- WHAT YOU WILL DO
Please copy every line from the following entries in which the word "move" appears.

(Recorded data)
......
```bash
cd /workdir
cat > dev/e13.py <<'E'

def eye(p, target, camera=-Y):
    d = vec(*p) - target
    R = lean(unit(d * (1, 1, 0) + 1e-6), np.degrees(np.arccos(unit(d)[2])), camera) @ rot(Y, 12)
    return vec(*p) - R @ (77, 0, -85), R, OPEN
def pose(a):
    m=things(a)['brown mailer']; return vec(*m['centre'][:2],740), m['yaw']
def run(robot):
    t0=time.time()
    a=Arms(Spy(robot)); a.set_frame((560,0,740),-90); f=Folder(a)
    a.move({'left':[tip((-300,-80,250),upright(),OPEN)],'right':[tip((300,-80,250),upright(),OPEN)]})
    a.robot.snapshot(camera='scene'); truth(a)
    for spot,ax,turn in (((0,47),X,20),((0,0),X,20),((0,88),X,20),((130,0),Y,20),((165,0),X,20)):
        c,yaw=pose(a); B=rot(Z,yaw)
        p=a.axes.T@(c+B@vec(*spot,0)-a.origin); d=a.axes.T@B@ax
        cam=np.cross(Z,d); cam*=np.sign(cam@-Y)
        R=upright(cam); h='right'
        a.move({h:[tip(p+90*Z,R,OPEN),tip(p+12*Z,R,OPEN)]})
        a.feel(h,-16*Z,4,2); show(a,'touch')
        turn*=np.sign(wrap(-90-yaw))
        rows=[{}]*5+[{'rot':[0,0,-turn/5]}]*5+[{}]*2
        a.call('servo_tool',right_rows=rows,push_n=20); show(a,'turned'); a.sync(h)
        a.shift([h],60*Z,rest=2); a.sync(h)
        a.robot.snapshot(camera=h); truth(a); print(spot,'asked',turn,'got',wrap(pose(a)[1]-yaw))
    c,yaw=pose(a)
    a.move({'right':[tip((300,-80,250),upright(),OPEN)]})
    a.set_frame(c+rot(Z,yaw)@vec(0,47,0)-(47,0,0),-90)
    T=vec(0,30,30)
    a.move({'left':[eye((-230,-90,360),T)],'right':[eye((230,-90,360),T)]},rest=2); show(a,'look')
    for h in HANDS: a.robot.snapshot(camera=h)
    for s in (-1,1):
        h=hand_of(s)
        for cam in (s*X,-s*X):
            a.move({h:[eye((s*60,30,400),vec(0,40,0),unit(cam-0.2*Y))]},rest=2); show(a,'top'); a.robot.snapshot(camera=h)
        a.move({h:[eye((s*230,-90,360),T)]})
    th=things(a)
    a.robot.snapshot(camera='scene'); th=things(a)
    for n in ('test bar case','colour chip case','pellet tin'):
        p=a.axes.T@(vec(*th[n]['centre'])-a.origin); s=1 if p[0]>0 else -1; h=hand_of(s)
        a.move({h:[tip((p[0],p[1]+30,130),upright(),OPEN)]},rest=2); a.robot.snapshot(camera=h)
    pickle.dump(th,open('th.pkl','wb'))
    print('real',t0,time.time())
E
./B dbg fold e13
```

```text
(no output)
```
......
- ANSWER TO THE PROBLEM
    a.move({'left':[tip((-300,-80,250),upright(),OPEN)],'right':[tip((300,-80,250),upright(),OPEN)]})
        a.move({h:[tip(p+90*Z,R,OPEN),tip(p+12*Z,R,OPEN)]})
    a.move({'right':[tip((300,-80,250),upright(),OPEN)]})
    a.move({'left':[eye((-230,-90,360),T)],'right':[eye((230,-90,360),T)]},rest=2); show(a,'look')
            a.move({h:[eye((s*60,30,400),vec(0,40,0),unit(cam-0.2*Y))]},rest=2); show(a,'top'); a.robot.snapshot(camera=h)
        a.move({h:[eye((s*230,-90,360),T)]})
        a.move({h:[tip((p[0],p[1]+30,130),upright(),OPEN)]},rest=2); a.robot.snapshot(camera=h)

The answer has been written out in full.